The Stoltzfuses were fined $75,000 in restitution and costs and were required to get health checks for the puppies they sold and identify their kennel in all classified advertising, either by name or as a licensed kennel.

The provision was included so that consumers could research the kennel, which has a history of misrepresenting puppies as healthy, according to the Attorney General's Office.

An Inquirer review last winter found that scores of classified ads placed with The Inquirer and other newspapers and Internet sites failed to identify the business.

The Attorney General's Office filed the contempt petition after the newspapers and Internet sites confirmed that classified ads placed by CC Pets in 2007 and 2008 did not contain any identification.

"I think the bottom line is that an informed consumer is a powerful consumer and the provision was clearly meant to keep consumers informed," said Garen Meguerian, a Chester County lawyer representing a Cape May couple in their consumer fraud suit against CC Pets and its veterinarian, Tom Stevenson. "By taking it out, they kept consumers in the dark about what they were doing."
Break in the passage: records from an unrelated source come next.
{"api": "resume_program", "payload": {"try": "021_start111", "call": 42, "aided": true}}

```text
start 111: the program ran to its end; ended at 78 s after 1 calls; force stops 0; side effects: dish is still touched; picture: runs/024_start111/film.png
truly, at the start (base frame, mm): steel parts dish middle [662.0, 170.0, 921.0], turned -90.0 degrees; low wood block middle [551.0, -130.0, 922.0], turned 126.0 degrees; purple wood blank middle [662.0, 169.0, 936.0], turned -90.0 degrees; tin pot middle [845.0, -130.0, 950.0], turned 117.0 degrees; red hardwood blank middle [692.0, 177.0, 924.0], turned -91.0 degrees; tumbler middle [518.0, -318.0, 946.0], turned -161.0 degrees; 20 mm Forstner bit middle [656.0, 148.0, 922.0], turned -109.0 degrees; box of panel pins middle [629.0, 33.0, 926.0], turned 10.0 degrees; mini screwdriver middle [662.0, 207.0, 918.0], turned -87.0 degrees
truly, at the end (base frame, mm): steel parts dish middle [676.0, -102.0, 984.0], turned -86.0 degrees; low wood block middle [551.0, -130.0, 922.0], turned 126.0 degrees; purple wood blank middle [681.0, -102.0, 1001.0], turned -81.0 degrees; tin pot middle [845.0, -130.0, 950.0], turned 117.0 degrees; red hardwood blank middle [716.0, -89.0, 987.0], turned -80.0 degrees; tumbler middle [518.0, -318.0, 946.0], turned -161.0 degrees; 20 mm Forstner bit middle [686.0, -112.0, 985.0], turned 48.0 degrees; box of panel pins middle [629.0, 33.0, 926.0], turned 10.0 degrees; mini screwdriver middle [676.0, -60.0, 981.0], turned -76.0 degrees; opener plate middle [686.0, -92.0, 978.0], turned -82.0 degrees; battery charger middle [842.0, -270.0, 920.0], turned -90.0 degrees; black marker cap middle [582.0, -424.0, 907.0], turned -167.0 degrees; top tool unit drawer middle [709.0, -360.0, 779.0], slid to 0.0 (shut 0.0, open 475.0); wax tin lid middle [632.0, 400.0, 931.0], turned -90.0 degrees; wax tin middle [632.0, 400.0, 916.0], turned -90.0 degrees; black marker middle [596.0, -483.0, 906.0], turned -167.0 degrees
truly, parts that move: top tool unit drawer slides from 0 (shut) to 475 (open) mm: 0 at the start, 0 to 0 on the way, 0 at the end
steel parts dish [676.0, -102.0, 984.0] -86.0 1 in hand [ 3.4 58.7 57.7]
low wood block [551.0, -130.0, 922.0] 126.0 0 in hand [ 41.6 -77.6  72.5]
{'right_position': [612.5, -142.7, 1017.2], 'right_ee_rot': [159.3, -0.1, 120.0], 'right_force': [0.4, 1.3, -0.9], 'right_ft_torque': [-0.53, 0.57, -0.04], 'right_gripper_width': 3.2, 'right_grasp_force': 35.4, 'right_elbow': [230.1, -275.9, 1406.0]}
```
Libby Williams, founder of New Jersey Consumers Against Pet Shop Abuse, a clearinghouse for dog-sale complaints, said she had received at least 100 complaints from anguished families who bought what they thought were healthy puppies from the Stoltzfuses.

"They spent a few hundred dollars for a puppy; they never anticipated they'd have to spend thousands more trying to save the dog's life," she said. "The common thread from consumers was, 'I want her shut down. I don't care what it takes.' "

The Stoltzfuses, who have operated a kennel since at least 1986, have a history of legal troubles with the state. In 1997, Attorney General Mike Fisher filed an injunction to close their kennel under the consumer-protection act, alleging that it misrepresented that the puppies it sold were healthy and purebred.

Commonwealth Court found for the Stoltzfuses, saying the state failed to prove that the dogs were sick at the time of sale. A lawsuit filed at the same time by the Attorney General's Office led to the first consent agreement in 2000 and fines totaling $35,000.

The 2005 consent petition - Corbett which touted as placing the strictest-ever consumer protection standards on a kennel - was the result of violations of the 2000 agreement.

The Attorney General's Office has logged 58 consumer complaints about the kennel since 2005.

Corbett's spokesman, Kevin Harley, said the attorney general was confident the classified-ad violations presented a more clear-cut case than the suit over the dog-health issues.

"It's black and white; either they placed the ads or they didn't," Harley said. "We allege they did."